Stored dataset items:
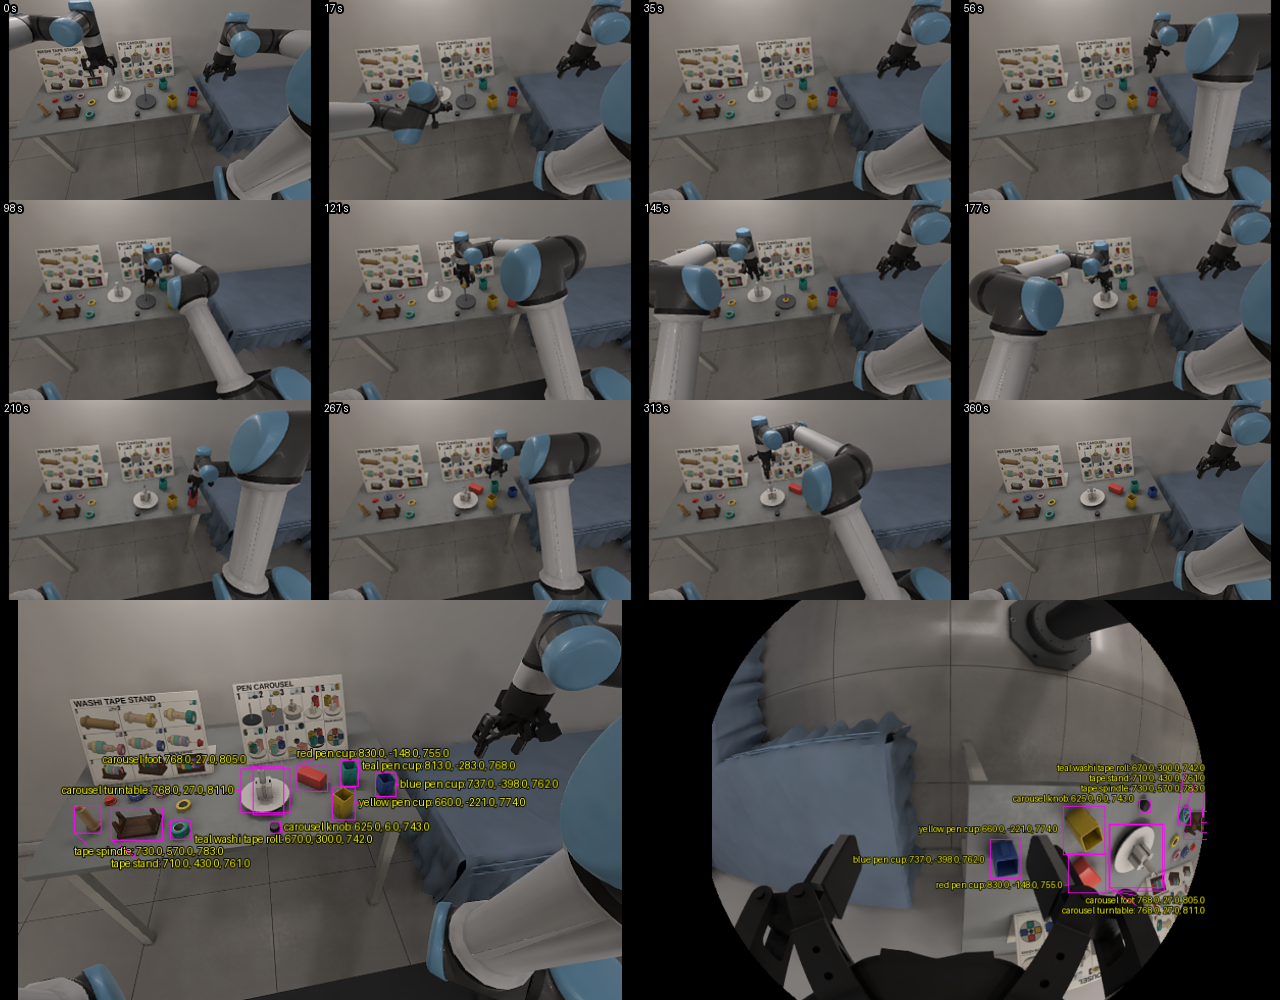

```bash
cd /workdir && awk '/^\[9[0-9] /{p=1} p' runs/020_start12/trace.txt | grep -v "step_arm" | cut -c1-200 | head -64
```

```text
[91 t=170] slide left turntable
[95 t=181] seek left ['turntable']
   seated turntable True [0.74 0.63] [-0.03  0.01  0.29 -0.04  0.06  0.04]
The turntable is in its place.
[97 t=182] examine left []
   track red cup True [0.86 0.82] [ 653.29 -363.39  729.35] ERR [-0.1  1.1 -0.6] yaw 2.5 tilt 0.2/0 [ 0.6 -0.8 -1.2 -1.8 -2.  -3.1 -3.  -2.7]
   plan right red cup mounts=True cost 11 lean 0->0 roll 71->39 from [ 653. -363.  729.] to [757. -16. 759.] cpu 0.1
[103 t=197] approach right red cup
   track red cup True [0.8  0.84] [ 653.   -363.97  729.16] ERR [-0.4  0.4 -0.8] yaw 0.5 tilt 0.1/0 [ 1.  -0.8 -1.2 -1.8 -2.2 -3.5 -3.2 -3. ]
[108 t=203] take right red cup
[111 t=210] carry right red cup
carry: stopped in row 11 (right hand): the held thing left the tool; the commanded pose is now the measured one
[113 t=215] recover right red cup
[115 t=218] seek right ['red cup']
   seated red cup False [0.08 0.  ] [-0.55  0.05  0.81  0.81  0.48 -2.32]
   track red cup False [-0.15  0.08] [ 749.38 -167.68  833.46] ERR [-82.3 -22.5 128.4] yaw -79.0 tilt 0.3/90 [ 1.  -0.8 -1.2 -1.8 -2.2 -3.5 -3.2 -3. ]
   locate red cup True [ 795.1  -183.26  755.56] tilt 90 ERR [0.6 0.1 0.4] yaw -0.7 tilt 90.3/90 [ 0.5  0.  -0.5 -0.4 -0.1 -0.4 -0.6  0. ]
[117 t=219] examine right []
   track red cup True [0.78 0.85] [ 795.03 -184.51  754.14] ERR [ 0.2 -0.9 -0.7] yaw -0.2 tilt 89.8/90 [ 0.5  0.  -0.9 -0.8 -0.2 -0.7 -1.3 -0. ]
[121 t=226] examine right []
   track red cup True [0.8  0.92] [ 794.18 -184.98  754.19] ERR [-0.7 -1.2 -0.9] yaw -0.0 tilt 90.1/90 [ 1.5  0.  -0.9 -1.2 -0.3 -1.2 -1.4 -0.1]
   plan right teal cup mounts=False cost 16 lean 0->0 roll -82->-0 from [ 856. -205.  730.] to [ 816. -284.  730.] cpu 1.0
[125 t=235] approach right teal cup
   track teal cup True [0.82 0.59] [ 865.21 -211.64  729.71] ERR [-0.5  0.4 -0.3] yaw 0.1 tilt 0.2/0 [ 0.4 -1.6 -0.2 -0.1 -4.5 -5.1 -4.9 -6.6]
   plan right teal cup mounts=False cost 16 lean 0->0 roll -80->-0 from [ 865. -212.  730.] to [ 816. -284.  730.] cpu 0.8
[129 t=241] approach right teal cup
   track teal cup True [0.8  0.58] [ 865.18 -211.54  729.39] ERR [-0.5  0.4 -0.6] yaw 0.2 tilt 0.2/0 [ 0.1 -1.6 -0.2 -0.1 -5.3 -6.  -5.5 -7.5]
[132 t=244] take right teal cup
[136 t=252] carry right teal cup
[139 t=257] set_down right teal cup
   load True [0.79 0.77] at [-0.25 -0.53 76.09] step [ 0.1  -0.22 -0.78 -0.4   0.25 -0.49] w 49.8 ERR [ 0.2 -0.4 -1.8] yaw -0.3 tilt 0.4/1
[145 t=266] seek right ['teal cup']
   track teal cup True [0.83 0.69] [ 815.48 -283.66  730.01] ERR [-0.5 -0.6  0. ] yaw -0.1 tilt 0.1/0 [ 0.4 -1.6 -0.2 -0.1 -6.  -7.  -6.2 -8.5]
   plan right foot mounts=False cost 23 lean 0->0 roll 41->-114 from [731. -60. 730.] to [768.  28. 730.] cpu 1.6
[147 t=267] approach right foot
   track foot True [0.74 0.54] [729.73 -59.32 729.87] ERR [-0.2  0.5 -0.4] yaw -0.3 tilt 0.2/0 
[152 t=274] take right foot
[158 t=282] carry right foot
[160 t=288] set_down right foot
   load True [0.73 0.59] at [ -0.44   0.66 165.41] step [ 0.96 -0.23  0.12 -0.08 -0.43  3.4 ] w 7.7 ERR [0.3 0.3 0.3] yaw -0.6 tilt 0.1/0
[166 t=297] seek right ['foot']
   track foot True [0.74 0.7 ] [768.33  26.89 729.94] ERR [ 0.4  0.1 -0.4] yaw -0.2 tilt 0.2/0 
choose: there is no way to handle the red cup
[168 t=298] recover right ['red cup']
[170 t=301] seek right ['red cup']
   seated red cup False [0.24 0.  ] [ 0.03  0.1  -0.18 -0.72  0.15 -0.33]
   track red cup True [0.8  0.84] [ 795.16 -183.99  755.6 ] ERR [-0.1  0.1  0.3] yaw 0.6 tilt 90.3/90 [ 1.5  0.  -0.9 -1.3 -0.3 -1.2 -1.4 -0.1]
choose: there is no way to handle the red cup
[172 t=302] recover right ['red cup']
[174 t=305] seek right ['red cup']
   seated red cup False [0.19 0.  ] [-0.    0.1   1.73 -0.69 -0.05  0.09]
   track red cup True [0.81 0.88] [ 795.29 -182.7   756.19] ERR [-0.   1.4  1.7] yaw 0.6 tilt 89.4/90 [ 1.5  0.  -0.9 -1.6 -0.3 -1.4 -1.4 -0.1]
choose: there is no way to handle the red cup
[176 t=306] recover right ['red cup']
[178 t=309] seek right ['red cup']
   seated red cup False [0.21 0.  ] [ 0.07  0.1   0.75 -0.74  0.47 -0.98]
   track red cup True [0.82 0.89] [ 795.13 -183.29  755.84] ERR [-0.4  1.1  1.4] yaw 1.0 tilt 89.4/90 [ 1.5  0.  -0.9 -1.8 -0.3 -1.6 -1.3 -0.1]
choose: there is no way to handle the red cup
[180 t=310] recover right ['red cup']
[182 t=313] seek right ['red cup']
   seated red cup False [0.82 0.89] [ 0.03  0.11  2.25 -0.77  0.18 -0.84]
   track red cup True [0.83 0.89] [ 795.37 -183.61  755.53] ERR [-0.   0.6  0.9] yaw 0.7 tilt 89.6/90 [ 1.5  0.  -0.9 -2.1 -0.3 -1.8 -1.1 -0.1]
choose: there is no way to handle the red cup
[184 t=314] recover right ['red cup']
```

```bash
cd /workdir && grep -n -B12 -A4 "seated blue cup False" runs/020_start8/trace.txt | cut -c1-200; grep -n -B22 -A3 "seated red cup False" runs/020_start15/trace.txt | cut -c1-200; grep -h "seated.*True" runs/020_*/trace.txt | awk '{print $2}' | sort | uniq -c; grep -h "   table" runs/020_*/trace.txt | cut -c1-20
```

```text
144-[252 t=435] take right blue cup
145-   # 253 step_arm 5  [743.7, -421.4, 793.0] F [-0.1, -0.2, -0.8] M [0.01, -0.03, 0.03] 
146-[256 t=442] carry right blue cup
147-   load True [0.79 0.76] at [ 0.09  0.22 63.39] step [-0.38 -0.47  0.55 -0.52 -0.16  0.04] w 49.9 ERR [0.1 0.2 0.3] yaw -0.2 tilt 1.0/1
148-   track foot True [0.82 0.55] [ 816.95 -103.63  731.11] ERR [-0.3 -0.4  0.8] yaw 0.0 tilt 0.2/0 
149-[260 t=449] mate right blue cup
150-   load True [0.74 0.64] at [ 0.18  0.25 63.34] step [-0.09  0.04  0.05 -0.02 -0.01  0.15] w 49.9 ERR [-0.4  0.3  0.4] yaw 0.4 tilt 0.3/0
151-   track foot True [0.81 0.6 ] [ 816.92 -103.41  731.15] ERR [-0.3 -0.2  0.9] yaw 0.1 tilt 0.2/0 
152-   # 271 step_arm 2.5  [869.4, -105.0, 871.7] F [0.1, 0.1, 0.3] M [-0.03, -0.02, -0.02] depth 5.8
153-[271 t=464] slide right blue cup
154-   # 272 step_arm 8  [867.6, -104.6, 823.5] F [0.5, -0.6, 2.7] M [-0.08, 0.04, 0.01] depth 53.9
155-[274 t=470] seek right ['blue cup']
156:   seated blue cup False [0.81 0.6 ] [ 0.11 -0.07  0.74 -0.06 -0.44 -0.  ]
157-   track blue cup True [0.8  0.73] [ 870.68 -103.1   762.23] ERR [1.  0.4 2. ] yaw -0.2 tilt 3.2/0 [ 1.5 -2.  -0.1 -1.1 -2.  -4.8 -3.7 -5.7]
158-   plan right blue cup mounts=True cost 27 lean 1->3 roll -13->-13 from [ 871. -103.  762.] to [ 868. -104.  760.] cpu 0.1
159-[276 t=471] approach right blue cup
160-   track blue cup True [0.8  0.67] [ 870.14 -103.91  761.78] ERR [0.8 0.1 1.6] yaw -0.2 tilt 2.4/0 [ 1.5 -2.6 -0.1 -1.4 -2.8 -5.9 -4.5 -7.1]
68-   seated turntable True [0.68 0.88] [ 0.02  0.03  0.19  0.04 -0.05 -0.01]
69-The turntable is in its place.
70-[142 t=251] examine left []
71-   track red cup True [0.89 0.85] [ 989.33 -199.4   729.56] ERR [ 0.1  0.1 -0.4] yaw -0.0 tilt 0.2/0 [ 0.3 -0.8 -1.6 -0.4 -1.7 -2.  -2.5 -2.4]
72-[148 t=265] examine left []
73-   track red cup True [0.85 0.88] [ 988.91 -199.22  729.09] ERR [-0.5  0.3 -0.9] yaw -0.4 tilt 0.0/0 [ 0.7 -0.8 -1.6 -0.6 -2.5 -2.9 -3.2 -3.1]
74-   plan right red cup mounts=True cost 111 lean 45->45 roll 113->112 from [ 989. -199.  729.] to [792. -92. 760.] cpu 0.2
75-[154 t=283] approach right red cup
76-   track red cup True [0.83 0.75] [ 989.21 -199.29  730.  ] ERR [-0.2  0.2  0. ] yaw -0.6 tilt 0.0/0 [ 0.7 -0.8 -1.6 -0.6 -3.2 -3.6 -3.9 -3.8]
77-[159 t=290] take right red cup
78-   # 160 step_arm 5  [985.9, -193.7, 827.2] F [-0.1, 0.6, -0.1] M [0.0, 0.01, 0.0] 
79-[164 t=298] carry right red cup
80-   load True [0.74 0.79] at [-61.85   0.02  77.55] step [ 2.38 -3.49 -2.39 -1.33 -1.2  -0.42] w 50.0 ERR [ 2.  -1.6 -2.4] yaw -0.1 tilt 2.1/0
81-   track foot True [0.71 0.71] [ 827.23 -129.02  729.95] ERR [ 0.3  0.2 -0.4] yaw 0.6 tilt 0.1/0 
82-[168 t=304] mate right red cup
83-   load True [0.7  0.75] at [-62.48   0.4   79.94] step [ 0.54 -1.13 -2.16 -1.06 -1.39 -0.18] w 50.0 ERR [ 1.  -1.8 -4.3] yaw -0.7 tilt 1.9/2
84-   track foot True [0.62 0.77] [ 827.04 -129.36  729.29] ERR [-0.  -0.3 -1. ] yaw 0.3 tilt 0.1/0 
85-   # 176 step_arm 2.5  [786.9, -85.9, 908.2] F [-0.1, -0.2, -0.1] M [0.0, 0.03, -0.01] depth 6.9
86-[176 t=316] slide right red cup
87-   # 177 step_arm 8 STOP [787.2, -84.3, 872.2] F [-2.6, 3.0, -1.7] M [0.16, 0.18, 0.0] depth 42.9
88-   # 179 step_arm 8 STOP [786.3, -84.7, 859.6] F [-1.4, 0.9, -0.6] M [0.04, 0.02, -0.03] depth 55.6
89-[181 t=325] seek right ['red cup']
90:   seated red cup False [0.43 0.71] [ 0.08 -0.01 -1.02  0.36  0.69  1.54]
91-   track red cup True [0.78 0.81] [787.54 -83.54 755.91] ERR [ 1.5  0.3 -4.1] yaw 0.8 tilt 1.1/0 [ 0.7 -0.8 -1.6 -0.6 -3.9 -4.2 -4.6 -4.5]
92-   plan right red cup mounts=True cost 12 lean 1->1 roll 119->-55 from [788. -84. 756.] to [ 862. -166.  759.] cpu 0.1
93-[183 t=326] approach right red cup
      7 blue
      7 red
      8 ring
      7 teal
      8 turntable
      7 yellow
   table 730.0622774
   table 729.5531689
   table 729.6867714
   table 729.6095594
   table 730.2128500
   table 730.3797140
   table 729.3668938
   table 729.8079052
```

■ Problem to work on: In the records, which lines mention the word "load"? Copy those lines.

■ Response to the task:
   load True [0.79 0.77] at [-0.25 -0.53 76.09] step [ 0.1  -0.22 -0.78 -0.4   0.25 -0.49] w 49.8 ERR [ 0.2 -0.4 -1.8] yaw -0.3 tilt 0.4/1
   load True [0.73 0.59] at [ -0.44   0.66 165.41] step [ 0.96 -0.23  0.12 -0.08 -0.43  3.4 ] w 7.7 ERR [0.3 0.3 0.3] yaw -0.6 tilt 0.1/0
147-   load True [0.79 0.76] at [ 0.09  0.22 63.39] step [-0.38 -0.47  0.55 -0.52 -0.16  0.04] w 49.9 ERR [0.1 0.2 0.3] yaw -0.2 tilt 1.0/1
150-   load True [0.74 0.64] at [ 0.18  0.25 63.34] step [-0.09  0.04  0.05 -0.02 -0.01  0.15] w 49.9 ERR [-0.4  0.3  0.4] yaw 0.4 tilt 0.3/0
80-   load True [0.74 0.79] at [-61.85   0.02  77.55] step [ 2.38 -3.49 -2.39 -1.33 -1.2  -0.42] w 50.0 ERR [ 2.  -1.6 -2.4] yaw -0.1 tilt 2.1/0
83-   load True [0.7  0.75] at [-62.48   0.4   79.94] step [ 0.54 -1.13 -2.16 -1.06 -1.39 -0.18] w 50.0 ERR [ 1.  -1.8 -4.3] yaw -0.7 tilt 1.9/2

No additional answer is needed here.